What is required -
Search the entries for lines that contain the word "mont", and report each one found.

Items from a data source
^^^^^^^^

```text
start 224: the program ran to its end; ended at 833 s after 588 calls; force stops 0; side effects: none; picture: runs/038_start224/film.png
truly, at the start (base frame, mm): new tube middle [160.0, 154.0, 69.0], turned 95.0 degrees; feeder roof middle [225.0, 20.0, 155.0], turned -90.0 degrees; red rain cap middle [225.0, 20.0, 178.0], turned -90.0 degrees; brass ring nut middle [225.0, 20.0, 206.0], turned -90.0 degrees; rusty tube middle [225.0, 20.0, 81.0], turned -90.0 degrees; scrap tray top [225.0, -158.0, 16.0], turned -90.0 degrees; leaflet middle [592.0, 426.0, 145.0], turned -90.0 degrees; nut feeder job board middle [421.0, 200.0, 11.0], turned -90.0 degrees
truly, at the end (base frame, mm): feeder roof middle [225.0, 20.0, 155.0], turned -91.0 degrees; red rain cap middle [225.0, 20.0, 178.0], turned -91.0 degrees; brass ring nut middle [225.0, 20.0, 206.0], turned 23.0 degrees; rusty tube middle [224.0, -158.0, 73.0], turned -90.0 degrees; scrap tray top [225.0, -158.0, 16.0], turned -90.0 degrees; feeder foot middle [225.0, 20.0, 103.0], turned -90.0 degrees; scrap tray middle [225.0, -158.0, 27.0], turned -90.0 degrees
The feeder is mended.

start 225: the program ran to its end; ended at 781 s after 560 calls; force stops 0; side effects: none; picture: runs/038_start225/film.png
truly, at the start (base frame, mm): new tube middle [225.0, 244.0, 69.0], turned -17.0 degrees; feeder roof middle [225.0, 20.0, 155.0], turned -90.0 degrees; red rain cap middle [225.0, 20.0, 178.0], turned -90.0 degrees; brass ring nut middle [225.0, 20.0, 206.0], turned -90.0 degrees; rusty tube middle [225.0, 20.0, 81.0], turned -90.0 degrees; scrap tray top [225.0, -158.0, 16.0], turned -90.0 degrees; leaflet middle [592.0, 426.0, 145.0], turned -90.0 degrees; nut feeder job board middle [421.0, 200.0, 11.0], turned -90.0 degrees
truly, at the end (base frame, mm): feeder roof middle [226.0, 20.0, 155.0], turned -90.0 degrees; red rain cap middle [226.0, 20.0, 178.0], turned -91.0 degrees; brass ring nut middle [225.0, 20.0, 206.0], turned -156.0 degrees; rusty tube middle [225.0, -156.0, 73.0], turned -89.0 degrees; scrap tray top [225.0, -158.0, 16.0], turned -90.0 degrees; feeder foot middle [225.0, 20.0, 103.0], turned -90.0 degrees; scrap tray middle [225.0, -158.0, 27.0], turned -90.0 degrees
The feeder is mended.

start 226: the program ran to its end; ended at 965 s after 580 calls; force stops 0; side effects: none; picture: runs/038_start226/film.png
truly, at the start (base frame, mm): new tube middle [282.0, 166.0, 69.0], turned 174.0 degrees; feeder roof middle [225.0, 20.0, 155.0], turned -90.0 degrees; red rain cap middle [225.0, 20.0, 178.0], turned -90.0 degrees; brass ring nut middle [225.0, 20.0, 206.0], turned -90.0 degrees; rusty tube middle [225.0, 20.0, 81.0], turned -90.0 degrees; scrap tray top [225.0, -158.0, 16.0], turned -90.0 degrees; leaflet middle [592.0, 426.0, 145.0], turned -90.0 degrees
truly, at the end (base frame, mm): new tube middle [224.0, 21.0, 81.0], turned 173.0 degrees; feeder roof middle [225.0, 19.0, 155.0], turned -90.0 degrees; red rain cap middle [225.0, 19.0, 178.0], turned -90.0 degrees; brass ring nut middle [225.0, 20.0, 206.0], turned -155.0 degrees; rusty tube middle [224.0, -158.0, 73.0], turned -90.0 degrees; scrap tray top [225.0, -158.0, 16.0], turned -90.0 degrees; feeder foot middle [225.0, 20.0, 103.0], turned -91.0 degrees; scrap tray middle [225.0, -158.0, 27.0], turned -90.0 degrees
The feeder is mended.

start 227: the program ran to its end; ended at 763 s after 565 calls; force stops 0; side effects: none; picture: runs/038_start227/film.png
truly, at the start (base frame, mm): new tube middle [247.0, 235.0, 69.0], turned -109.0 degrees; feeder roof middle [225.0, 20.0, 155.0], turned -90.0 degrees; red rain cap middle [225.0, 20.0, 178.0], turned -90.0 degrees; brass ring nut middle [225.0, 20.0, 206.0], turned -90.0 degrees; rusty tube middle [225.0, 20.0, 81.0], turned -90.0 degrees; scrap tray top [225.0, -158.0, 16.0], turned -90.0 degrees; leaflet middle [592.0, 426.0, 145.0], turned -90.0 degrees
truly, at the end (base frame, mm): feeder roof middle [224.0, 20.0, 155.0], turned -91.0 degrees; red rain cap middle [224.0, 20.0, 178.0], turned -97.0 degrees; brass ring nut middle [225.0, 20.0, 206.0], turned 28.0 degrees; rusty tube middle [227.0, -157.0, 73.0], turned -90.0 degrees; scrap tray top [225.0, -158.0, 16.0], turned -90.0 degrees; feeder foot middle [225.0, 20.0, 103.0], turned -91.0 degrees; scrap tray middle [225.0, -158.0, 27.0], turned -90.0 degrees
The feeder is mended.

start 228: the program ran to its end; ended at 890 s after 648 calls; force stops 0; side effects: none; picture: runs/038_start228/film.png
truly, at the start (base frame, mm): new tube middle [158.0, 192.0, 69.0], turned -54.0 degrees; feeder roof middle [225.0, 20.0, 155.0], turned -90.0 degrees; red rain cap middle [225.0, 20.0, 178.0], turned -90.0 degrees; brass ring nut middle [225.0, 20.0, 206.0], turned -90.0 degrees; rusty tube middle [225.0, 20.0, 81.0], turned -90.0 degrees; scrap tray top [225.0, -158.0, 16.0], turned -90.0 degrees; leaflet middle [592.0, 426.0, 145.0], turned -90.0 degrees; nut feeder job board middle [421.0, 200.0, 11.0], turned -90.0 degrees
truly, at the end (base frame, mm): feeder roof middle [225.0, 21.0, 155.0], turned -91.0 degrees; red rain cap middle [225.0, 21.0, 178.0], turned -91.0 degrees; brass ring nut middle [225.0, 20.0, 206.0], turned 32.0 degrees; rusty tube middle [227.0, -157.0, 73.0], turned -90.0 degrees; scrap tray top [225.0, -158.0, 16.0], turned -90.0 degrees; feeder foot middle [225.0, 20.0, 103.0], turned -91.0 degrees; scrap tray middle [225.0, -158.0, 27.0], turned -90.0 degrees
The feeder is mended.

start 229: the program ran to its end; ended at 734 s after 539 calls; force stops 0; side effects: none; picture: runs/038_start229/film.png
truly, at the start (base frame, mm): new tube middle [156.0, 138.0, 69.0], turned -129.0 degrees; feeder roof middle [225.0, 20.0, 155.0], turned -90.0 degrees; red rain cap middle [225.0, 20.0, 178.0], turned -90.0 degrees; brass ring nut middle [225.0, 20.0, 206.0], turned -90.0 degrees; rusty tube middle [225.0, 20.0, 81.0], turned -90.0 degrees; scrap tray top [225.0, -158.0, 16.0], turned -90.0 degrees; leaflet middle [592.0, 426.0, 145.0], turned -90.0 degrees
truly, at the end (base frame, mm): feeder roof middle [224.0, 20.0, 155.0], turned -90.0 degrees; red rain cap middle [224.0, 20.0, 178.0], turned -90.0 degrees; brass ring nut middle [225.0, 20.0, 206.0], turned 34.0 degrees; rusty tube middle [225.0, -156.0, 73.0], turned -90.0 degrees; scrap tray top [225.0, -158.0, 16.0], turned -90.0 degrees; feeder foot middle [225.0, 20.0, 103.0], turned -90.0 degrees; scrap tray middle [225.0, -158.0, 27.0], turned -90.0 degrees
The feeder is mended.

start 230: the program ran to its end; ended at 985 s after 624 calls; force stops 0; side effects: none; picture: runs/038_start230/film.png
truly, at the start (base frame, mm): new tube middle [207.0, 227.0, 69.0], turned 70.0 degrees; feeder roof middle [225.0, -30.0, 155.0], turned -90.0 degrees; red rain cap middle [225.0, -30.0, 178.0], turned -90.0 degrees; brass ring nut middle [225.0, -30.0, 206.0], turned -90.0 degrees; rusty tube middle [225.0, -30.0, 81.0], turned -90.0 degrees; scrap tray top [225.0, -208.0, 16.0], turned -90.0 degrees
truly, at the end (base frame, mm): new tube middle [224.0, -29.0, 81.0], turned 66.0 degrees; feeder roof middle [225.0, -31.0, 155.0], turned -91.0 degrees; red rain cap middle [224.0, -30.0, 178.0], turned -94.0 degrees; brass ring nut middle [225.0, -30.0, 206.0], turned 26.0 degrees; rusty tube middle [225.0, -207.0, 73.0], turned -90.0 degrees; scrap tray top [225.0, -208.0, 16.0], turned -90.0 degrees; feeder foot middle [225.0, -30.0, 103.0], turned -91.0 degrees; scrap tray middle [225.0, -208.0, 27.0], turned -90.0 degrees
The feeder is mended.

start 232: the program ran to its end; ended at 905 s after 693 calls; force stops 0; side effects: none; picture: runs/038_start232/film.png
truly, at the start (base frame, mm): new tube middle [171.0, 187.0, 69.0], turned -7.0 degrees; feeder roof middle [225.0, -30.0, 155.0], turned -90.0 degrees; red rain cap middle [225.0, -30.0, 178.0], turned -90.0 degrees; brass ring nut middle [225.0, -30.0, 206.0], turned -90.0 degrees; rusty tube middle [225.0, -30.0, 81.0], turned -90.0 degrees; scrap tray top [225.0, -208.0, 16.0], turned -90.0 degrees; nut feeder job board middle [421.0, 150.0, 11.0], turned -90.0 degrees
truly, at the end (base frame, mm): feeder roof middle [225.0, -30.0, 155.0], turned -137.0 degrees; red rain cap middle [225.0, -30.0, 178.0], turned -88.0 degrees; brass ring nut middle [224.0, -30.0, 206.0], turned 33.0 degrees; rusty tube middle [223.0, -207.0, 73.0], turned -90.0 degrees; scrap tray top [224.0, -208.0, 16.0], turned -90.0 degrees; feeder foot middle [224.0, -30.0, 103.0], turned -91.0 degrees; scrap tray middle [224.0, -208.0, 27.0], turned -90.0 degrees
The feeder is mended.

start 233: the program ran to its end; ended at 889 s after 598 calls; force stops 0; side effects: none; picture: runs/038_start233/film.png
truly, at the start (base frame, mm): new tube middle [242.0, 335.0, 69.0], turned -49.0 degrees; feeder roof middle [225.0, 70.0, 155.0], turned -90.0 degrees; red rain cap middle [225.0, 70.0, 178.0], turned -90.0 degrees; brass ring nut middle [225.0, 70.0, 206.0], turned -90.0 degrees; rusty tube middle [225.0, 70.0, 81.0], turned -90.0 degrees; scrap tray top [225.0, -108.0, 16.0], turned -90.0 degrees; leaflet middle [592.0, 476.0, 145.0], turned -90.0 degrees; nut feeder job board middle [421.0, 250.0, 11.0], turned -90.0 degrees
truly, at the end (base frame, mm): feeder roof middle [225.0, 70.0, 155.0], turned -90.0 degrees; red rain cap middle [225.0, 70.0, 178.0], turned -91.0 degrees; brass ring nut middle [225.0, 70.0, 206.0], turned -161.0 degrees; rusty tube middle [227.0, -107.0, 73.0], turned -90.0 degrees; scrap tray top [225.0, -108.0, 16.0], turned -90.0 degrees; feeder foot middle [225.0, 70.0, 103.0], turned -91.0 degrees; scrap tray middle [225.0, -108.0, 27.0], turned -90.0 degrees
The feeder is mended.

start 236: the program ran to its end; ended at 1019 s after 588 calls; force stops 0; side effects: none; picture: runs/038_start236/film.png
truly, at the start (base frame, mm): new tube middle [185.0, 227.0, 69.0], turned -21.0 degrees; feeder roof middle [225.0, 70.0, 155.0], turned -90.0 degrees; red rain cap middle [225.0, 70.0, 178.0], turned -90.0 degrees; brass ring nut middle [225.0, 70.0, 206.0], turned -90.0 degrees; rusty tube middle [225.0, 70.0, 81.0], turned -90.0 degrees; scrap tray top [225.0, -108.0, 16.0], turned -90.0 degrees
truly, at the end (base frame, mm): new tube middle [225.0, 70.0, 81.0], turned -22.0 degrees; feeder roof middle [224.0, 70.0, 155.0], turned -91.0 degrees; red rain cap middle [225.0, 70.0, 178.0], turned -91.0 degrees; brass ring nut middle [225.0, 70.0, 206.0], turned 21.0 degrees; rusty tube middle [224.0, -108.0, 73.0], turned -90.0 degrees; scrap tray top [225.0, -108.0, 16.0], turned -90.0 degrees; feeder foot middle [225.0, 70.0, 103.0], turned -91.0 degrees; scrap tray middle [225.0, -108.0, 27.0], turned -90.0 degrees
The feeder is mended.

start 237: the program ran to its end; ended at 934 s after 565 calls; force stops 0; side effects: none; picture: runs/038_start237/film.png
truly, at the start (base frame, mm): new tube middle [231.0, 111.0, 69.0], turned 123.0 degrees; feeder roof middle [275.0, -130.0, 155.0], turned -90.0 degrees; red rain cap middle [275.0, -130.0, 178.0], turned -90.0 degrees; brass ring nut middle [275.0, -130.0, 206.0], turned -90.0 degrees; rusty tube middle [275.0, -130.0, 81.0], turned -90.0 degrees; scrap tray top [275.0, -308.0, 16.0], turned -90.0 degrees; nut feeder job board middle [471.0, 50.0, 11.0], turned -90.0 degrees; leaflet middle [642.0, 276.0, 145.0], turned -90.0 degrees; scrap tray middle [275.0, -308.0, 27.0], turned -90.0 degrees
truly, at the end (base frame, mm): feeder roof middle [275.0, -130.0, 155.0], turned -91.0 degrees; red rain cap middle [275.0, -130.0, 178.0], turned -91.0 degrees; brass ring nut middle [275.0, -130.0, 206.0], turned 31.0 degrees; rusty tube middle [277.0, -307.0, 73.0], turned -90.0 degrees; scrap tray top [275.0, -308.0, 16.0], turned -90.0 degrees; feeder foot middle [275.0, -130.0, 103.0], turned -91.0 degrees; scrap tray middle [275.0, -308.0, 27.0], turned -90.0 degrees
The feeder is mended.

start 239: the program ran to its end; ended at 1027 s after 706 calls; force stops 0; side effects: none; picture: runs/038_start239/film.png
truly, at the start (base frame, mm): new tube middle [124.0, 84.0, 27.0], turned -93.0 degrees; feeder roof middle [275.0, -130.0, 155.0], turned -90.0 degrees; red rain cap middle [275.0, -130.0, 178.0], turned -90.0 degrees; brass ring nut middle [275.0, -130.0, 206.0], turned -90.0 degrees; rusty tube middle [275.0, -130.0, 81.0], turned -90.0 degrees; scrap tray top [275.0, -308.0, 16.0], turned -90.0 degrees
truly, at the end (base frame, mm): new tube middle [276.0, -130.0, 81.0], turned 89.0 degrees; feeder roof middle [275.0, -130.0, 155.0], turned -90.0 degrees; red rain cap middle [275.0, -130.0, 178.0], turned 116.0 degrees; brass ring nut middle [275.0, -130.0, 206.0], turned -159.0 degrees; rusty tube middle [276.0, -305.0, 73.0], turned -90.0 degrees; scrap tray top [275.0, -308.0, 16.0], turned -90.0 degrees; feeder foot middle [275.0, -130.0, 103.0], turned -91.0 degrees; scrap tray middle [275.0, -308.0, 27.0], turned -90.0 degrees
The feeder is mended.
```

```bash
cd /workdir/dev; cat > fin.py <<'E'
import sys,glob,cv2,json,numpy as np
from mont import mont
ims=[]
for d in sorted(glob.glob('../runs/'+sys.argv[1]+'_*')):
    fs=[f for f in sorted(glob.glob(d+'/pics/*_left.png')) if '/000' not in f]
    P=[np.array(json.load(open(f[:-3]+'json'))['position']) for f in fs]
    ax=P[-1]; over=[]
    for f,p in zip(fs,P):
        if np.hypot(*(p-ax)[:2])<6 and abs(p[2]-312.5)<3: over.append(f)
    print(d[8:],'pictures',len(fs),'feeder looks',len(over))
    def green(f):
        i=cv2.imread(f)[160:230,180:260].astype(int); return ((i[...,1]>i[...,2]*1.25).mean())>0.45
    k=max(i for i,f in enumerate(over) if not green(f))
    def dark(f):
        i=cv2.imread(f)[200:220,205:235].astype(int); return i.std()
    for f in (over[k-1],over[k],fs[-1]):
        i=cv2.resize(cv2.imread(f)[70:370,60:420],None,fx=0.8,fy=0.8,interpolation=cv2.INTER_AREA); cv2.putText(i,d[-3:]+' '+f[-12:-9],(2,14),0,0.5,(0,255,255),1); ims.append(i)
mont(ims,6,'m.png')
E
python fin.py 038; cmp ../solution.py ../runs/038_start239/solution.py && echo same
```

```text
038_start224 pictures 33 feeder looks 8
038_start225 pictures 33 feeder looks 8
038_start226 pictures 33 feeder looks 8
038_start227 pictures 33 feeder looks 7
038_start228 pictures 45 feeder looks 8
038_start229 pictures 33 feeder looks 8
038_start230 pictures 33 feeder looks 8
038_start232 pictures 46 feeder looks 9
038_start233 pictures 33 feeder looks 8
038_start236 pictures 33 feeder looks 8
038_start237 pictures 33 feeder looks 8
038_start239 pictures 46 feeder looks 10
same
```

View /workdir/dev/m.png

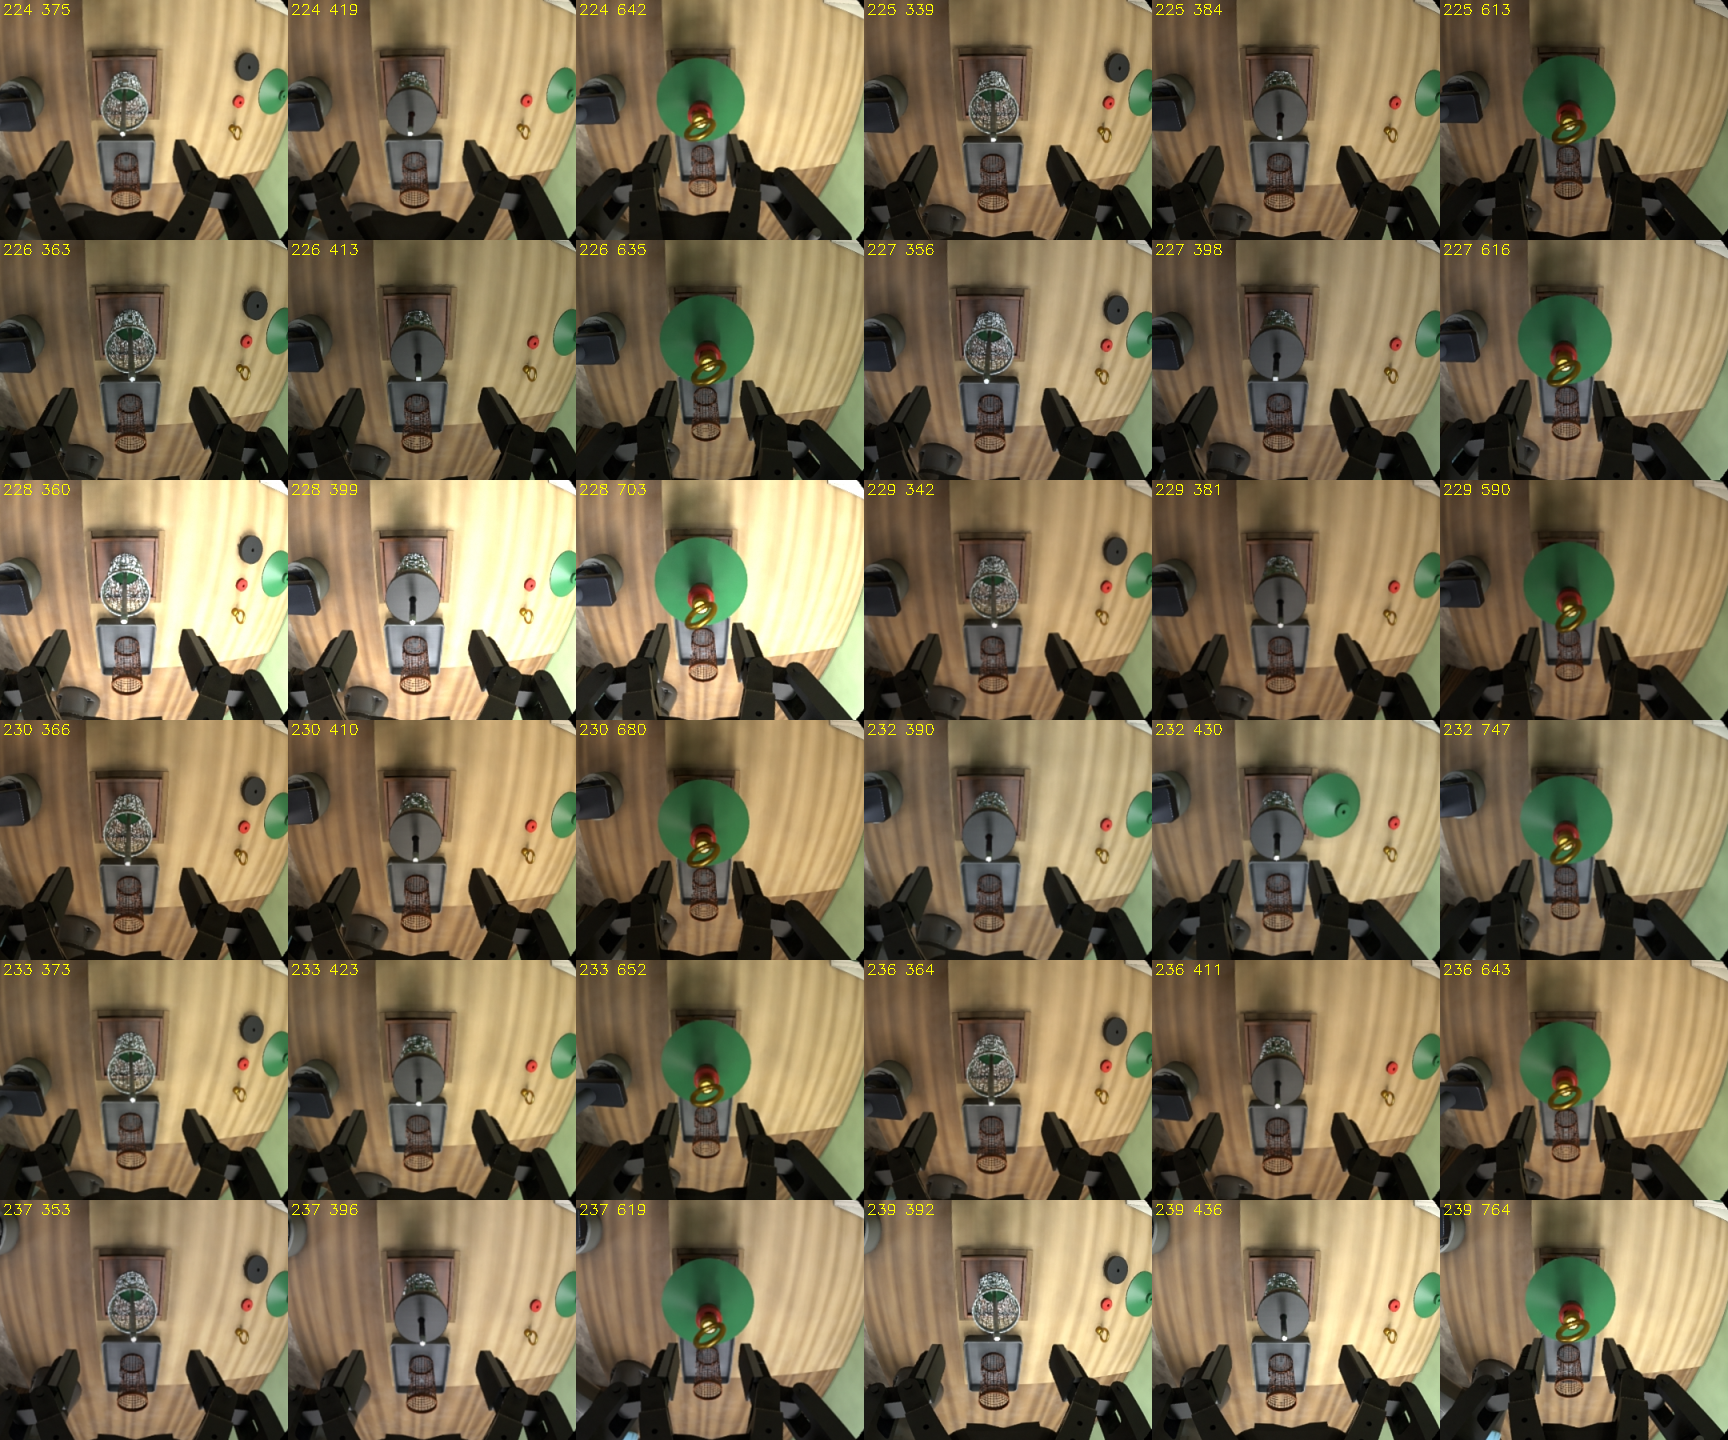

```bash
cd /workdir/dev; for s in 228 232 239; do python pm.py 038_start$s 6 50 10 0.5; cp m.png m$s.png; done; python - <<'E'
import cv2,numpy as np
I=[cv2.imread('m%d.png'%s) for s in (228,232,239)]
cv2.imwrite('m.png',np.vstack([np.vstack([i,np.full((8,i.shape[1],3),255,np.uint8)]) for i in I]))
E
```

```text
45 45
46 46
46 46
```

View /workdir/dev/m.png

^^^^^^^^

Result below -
from mont import mont
mont(ims,6,'m.png')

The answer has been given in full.